IIT Mandi researchers show the possible role of signal peptide aggregation on Alzheimer’s disease  

This study will help in future research that could provide relation of other signal peptides to disease pathogenesis

Dr. Rajanish Giri, Assistant Professor, School of Basic Sciences, IIT Mandi.
Mandi: A research team from the Indian Institute of Technology Mandi led by Dr. Rajanish Giri, Associate Professor, School of Basic Sciences, IIT Mandi, have discovered an important biomolecular mechanism for the formation of protein clusters/aggregates that are often seen in Alzheimer’s disease. They have shown that signal peptide of the Amyloid Precursor Protein (APP) can co-aggregate with Amyloid beta peptide (Aβ42). This Aβ42, known for the pathogenesis of Alzheimer’s disease, a most common form of dementia that slowly destroys memory and other important mental functions.

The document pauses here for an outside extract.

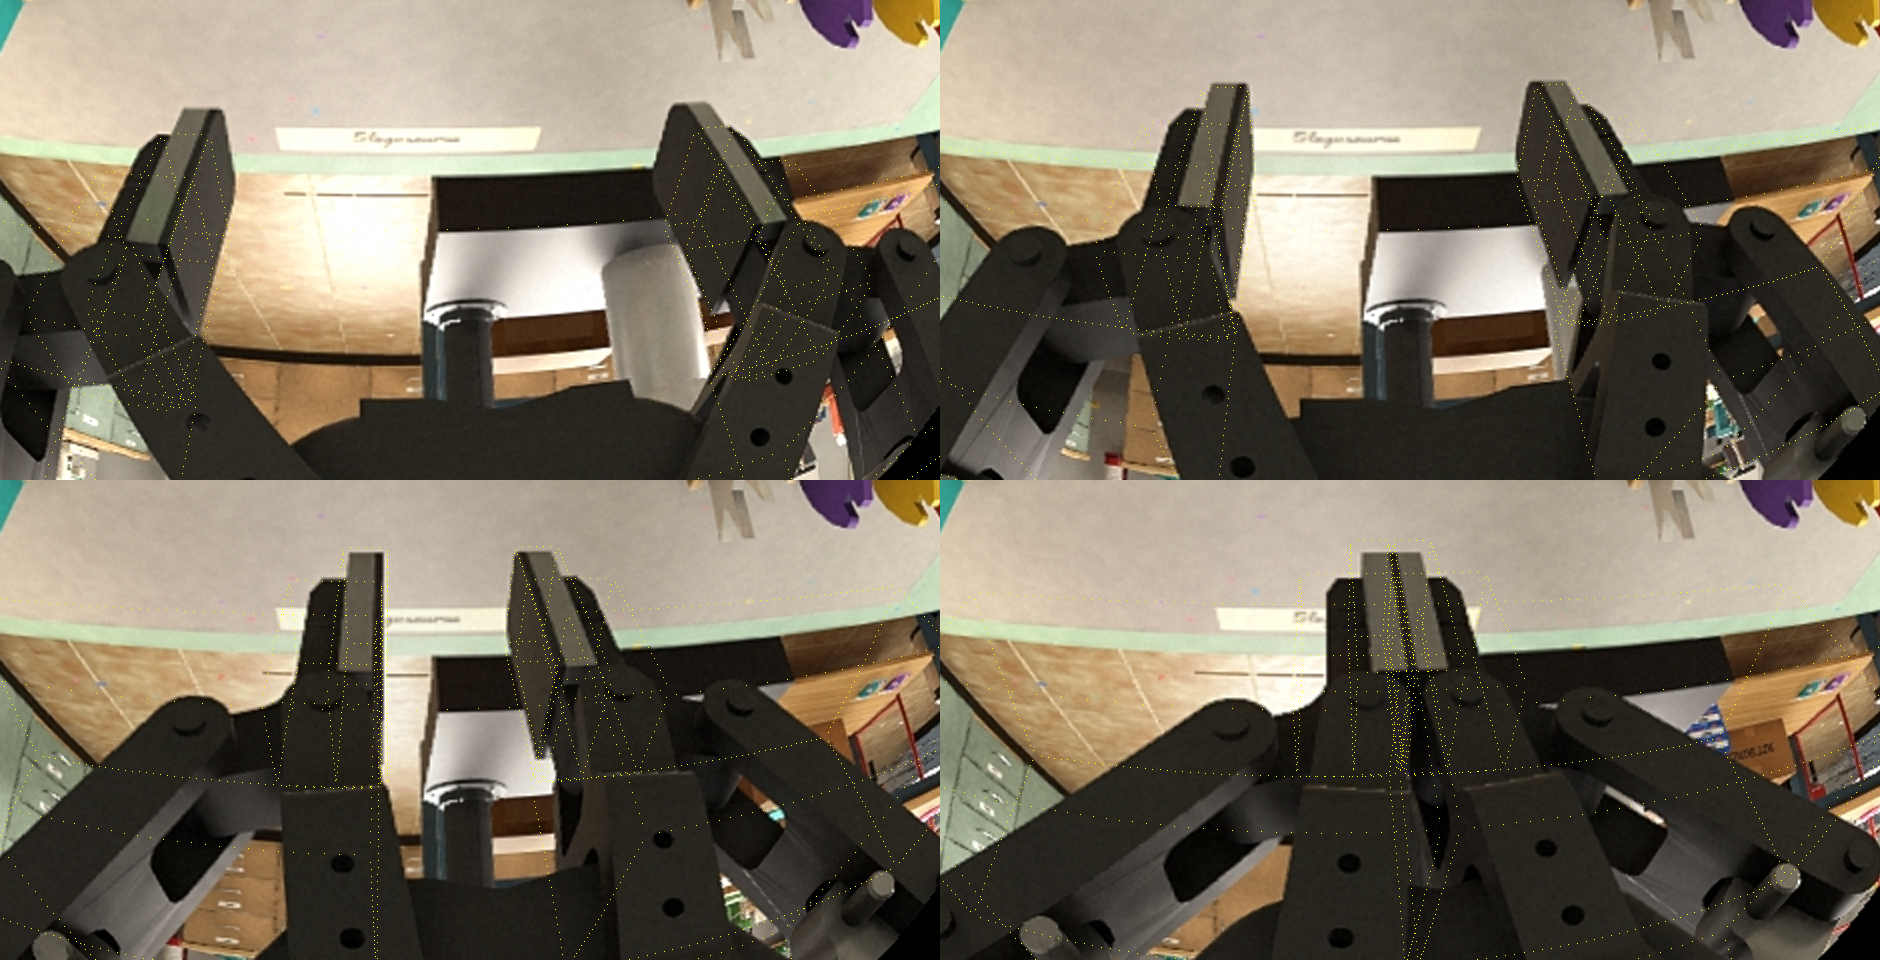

While proteins are essential for virtually every process within the cell, their disturbed functions due to aggregation and/or misfolding can result in harmful effects. There are more than 50 diseases that are associated with protein aggregation/misfolding. Alzheimer’s disease, for example, is linked with the deposition of misfolded peptides called amyloid β42 (Aβ42) in the spaces between nerve cells. Aβ42 is a peptide derived from full-length protein Amyloid Precursor Protein (APP).
Generally, when proteins get aggregated or misfolded, they deposit around the cells and kills them, leading to the onset of many diseases. Till now, it was unknown whether signal peptide of amyloid precursor protein also have the tendency to form disease-causing aggregates? Can signal peptide co-assemble with the Alzheimer’s disease-related peptide (Aβ42)? To answer such questions, we performed this work says Dr. Giri.
The findings of the research team have been recently published in the journal ‘Cell Reports Physical Science’. The paper has been co-authored by Dr. Rajanish Giri and his research scholars, Dr. Kundlik Gadhave and Ms. Taniya Bhardwaj, along with Prof. Michele Vendruscolo from the University of Cambridge, UK, and Prof. Vladimir Uversky from the University of South Florida, USA.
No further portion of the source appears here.